Le monde extérieur, Jorge Franco
Le monde extérieur, traduit de l'espagnol (Colombie) par René Solis, mars 2016, 267 pages, 20 €
Ecrivain(s): Jorge Franco Edition: MétailiéDans ce livre, plusieurs histoires s’entremêlent. Le lecteur est un peu comme un géologue étudiant les différentes strates d’une terre. Ici, c’est la Colombie, mais c’est aussi les états d’âme de personnages bigarrés, rencontres improbables d’une femme allemande désinhibée vivant à Berlin et d’un colombien plutôt sectaire, amoureux de musique classique et dont le meilleur ami est un ancien nazi.
« Il n’était pas encore habitué à la promiscuité de la nudité chez une femme bien élevée. Il ne lui avait jamais dit, mais il préférait qu’elle se change dans la salle de bain et qu’elle ressorte en peignoir. Lui n’était pas capable de se déshabiller devant elle, il mettait toujours son pyjama. Qu’elle lui enlève après c’était une autre histoire ».
Don Diego fait construire un château en Colombie pour habiter avec Dita, de cette union naît une fille : Isolda. Pour s’échapper de cette prison dorée, celle-ci avec la complicité de la forêt toute proche s’invente des coiffures incroyables, imbibée de terre, de fleurs et de feuilles, elle fuit l’ennui. « Dans la forêt, les cheveux d’Isolda se transforment en spirale qui grandit à mesure que les amirages les lui tressent. Et ils l’ornent avec des gueules de loup et des pensées mauves, jaunes et blanches. Elle, sereine, les laisse volontiers la coiffer avec leur corne jusqu’à ce que sa tête ressemble à un cornet de crème glacée ». Et puis il y a Mano, le garçon pauvre, extérieur au château, qui jour après jour observe Isolda, cette princesse, si loin de son monde.
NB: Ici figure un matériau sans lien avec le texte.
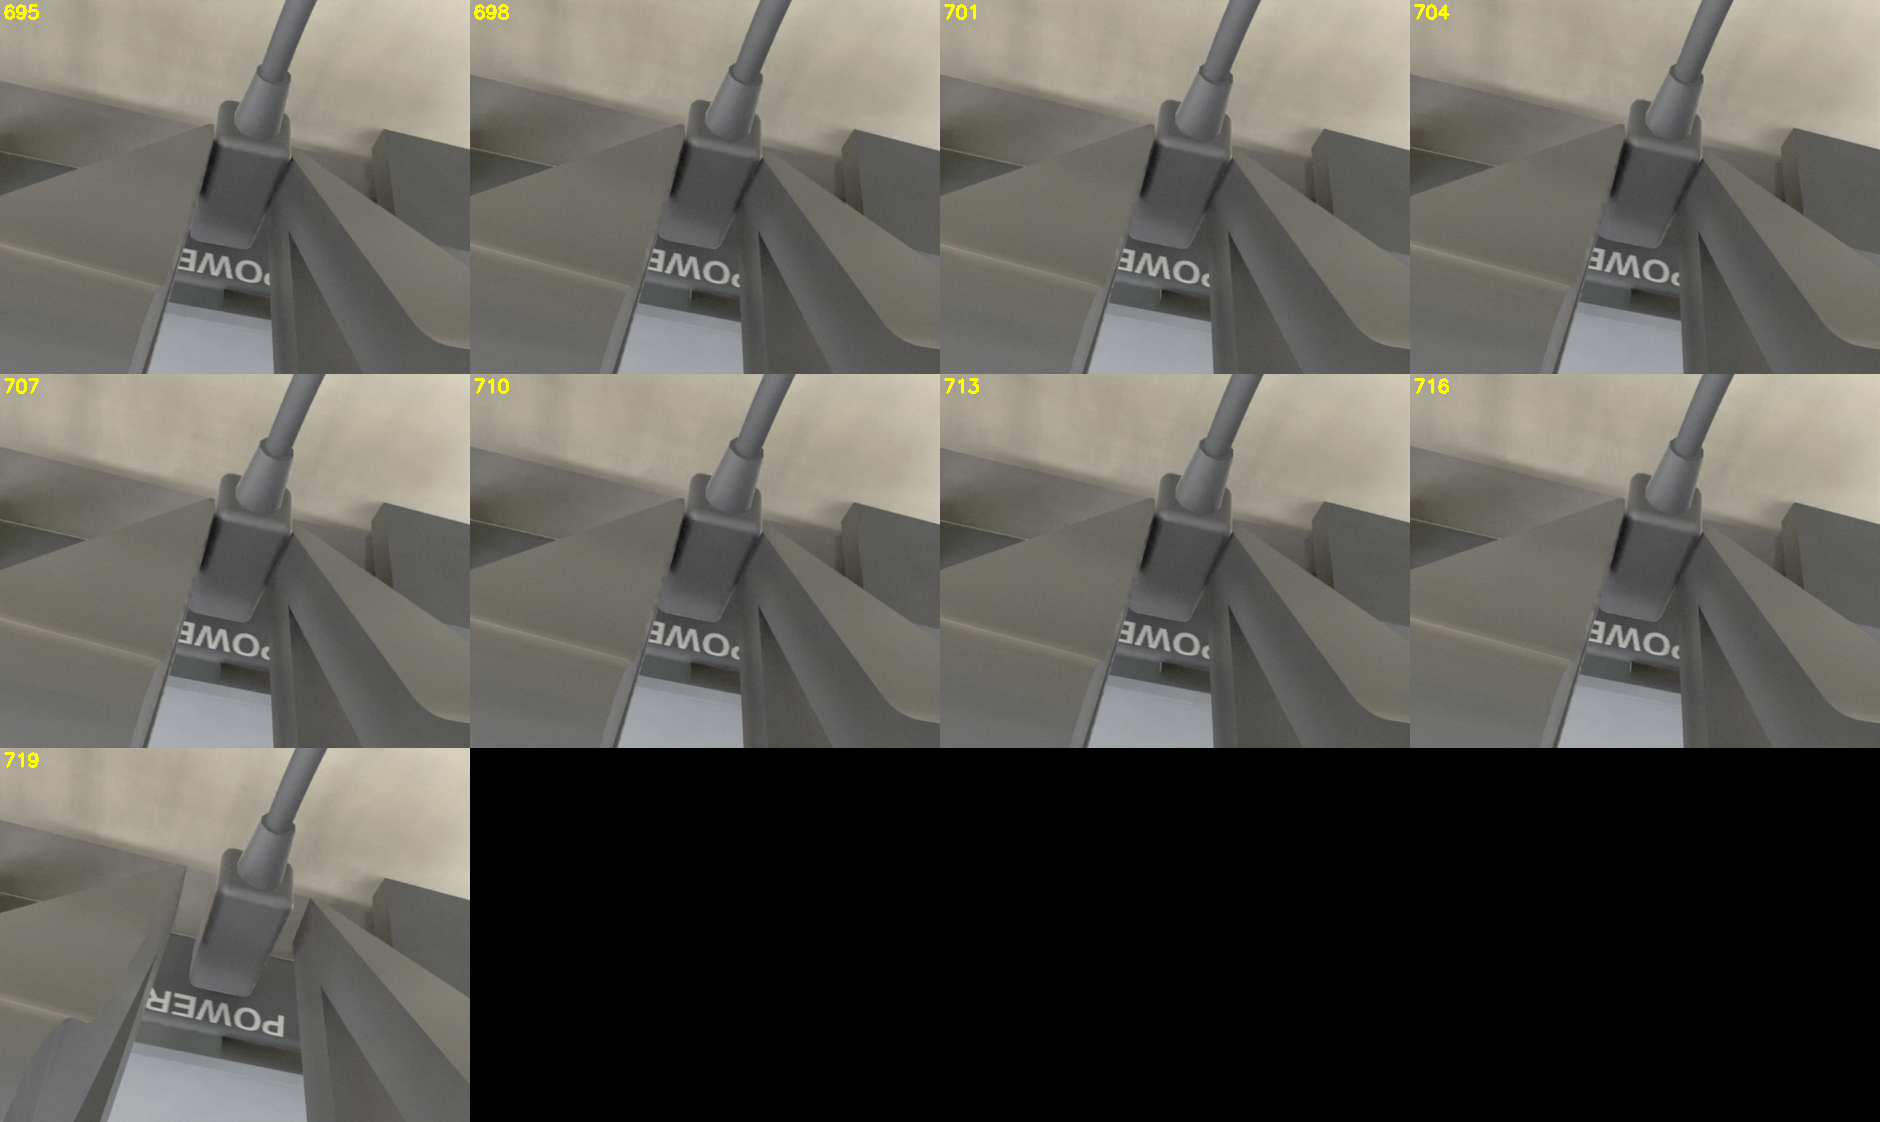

Mano va kidnapper Don Diego bien des années après et l’on assiste alors à un dialogue récurrent entre le père et l’amoureux « barré ». « Elle était comme un picotement dans ma tête », affirme celui-ci à Don Diego, en parlant d’Isolda. Toute une faune gravite autour de Mano : le beau jeune homme qui lui vend son corps, sa copine prête à tout pour qu’on l’aime, un peu, les copains paumés, cherchant un avenir meilleur. L’ambiance au château depuis le kidnapping est lourde, la famille de Don Diego a fait venir une espèce de spirit qui furète partout l’odeur de Don Diego, la police paraît totalement inapte. Peu à peu, le chaos advient et une violence sourde éclate en branches alternées, en même temps on découvre ce qu’est devenu Isolda et quelle était sa vie au château. « Elle a brodé, elle a lu, elle a fait de la calligraphie, des additions et des soustractions, elle a eu cent fois le temps de s’ennuyer, et cet après-midi il ne lui reste plus que la leçon de piano ». Livre fantasque, aux entrées multiples, se dérobant à toute interprétation trop rationnelle.